Mas andar pelo planeta hoje é atestar o fracasso do homem em conseguir acessar o simples. Não conseguimos. Fomos a lua, e a lua está lá, rindo de nós: pra quê ter ido tão longe, se tão perto estava o que valia, e nada foi visto nem percebido?
Para muitos hoje o futuro promete, porque a tecnologia está ficando cada vez mais barata. E eu acho que em nada promete, porque mais barata que a tecnologia, ficará a vida.
Na minha frente agora, o Facebook. Há minutos, uma ligação da operadora de televisão, me oferecendo um plano mais barato, para uma televisão de plasma que não tenho. Soa coerente pra eles que eu mude meu plano para HD, tendo uma televisão de tubo.

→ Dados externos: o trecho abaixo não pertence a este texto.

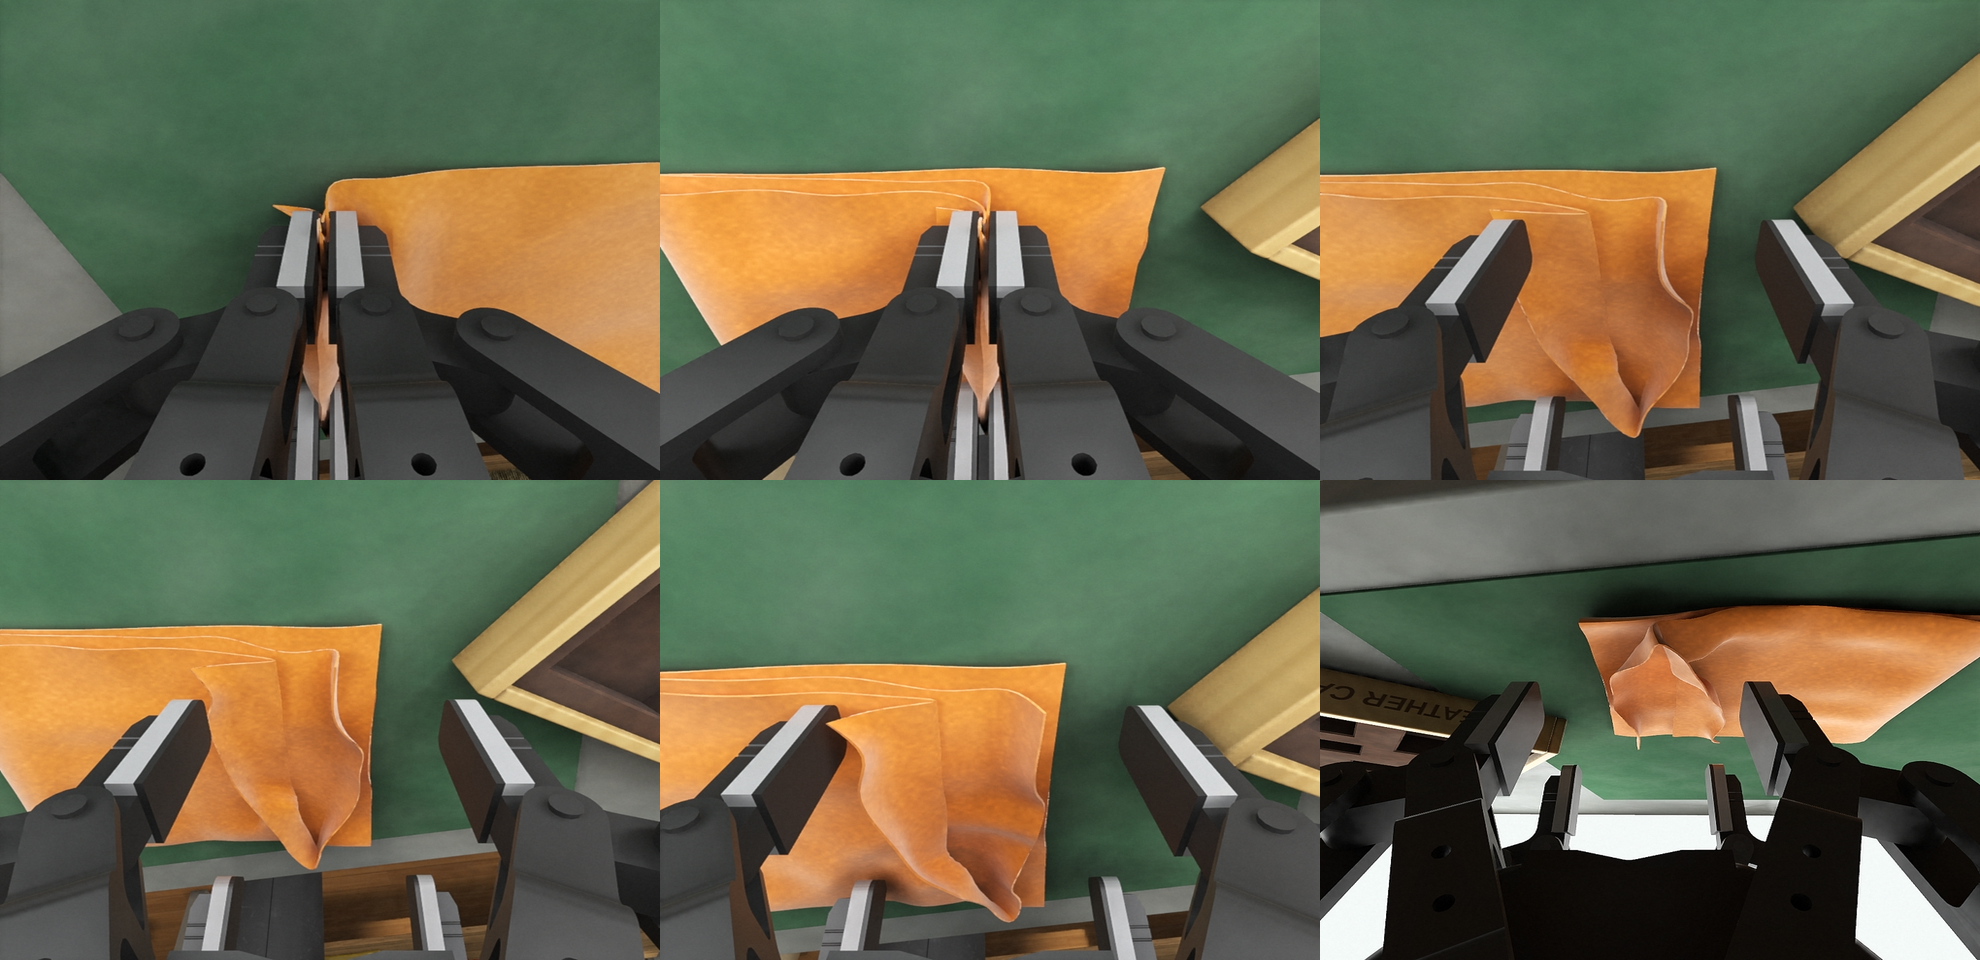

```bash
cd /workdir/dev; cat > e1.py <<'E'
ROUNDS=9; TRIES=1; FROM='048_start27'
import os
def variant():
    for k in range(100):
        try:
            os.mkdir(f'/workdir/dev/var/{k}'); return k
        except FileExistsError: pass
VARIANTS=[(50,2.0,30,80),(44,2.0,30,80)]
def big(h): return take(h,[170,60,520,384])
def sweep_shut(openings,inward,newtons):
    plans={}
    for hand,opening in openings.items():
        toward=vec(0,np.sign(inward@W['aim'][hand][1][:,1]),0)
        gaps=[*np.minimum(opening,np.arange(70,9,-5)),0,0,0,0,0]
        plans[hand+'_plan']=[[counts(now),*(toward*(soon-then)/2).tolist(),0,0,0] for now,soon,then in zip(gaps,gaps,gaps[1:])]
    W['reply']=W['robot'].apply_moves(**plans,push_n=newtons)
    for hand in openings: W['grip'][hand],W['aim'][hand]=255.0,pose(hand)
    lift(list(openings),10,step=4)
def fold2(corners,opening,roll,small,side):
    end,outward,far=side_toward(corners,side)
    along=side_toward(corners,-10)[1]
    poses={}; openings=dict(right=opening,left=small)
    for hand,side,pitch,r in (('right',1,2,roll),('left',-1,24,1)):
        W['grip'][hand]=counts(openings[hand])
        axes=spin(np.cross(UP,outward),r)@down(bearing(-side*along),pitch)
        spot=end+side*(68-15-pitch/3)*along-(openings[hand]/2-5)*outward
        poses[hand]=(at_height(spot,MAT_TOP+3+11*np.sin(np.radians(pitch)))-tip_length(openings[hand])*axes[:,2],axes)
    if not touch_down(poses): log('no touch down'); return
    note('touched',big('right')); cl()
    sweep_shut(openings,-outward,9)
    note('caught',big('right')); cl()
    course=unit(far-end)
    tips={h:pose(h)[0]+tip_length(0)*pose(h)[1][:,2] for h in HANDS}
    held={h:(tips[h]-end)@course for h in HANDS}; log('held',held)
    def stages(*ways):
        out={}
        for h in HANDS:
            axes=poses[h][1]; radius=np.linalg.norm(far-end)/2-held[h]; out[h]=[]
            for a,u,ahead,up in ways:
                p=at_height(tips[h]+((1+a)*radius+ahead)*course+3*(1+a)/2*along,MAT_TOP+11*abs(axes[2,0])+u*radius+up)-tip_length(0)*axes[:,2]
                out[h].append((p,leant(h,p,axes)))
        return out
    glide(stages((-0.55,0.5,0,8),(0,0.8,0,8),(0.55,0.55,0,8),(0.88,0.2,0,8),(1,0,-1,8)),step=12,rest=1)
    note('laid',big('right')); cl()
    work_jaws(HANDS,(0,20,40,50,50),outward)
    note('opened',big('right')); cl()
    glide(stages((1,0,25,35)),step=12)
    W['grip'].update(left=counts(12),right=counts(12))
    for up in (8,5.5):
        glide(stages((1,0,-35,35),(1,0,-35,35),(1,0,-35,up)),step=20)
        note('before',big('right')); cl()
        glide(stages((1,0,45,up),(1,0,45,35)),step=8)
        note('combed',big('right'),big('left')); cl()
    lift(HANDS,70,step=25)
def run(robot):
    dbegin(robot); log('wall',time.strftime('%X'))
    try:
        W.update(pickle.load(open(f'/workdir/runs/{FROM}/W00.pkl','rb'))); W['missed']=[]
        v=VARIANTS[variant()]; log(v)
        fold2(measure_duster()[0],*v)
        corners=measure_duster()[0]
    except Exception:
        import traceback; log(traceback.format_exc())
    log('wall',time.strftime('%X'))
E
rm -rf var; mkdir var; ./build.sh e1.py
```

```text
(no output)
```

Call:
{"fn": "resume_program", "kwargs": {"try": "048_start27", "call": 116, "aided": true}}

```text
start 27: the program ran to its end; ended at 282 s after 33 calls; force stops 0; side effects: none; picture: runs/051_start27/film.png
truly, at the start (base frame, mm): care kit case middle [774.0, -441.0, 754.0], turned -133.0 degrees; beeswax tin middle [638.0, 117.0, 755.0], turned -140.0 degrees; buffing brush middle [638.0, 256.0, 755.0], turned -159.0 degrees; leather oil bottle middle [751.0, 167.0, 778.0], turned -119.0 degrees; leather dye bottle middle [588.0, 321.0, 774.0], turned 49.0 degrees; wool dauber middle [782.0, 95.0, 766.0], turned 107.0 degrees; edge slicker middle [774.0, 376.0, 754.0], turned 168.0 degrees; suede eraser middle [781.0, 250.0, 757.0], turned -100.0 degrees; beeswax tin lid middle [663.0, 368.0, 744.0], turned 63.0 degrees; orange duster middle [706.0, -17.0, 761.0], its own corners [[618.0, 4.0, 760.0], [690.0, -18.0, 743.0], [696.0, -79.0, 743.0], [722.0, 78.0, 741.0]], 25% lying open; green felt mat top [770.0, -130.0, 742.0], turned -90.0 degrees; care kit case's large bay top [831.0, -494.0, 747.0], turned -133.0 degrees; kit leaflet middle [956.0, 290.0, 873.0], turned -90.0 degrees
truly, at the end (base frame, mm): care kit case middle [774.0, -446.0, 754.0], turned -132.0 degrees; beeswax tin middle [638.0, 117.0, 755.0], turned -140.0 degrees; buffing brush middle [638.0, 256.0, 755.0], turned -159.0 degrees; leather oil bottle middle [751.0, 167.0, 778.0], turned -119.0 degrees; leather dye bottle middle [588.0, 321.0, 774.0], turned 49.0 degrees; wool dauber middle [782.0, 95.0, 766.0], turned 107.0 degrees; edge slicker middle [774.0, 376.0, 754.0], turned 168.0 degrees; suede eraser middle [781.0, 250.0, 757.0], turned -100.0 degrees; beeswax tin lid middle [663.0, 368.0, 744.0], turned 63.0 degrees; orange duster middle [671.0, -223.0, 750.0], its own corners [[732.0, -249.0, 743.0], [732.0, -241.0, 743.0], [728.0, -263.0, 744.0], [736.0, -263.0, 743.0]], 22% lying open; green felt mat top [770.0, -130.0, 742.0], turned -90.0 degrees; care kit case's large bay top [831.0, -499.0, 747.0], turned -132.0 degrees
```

E este é o problema: talvez hoje tudo soe coerente demais. E antes que alguém pergunte, não escrevo esse texto porque é meu filho que rasteja com a garrafa pet. Mas é como se fosse. Por isso, o texto. Por isso, essa dor. Por isso, esse sentimento de desencaixe.
Lá fora, o tradicional temporal de fim de tarde na cidade de São Paulo. Em 1946, garantido: menos velocidade, talvez mais paz.